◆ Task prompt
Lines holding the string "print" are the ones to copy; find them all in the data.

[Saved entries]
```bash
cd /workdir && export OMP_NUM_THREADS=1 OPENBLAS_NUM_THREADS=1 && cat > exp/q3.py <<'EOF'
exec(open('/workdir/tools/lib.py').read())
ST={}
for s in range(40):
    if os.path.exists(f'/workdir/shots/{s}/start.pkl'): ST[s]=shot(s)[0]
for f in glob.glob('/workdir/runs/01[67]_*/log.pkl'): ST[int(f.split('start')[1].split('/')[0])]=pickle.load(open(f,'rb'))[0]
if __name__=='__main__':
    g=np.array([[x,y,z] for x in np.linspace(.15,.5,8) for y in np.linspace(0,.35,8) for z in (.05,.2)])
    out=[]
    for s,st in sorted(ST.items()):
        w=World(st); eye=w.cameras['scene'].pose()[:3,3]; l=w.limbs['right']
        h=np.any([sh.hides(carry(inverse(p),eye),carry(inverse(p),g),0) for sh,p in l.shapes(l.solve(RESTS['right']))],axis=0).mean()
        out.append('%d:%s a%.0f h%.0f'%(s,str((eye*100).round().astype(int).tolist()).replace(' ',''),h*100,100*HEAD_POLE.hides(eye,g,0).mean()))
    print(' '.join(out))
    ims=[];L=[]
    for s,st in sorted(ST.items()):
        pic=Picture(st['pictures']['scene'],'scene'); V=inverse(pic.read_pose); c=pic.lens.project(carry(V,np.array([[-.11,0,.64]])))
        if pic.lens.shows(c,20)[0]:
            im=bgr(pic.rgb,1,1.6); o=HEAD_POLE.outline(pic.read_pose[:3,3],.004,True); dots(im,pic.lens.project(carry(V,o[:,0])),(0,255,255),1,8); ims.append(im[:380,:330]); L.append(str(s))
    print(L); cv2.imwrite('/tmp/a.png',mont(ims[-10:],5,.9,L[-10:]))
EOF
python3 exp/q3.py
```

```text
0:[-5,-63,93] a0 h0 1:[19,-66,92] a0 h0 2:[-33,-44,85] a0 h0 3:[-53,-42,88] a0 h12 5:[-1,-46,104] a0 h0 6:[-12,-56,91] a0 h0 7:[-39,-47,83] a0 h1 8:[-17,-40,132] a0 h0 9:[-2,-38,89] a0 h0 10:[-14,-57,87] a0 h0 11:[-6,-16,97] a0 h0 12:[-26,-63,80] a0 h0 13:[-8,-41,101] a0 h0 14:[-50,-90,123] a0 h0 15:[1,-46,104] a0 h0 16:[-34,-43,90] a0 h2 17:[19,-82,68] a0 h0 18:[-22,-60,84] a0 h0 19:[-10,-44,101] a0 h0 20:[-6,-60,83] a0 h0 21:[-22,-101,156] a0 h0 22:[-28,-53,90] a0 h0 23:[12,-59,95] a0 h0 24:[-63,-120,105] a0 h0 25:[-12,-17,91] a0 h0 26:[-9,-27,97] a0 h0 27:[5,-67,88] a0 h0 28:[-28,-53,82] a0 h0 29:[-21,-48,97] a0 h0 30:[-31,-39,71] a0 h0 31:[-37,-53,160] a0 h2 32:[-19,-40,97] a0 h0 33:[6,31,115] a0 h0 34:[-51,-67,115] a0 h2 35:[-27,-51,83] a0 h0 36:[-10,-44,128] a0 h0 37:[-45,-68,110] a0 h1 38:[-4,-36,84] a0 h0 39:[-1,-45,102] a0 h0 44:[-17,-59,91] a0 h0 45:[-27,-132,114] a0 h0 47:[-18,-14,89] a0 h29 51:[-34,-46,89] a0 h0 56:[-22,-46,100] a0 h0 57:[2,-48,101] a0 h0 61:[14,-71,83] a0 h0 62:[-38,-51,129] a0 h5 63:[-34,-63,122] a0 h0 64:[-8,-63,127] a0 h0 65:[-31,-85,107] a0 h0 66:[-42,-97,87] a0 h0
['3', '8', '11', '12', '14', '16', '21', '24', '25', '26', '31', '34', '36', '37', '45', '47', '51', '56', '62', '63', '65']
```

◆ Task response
    print(' '.join(out))
    print(L); cv2.imwrite('/tmp/a.png',mont(ims[-10:],5,.9,L[-10:]))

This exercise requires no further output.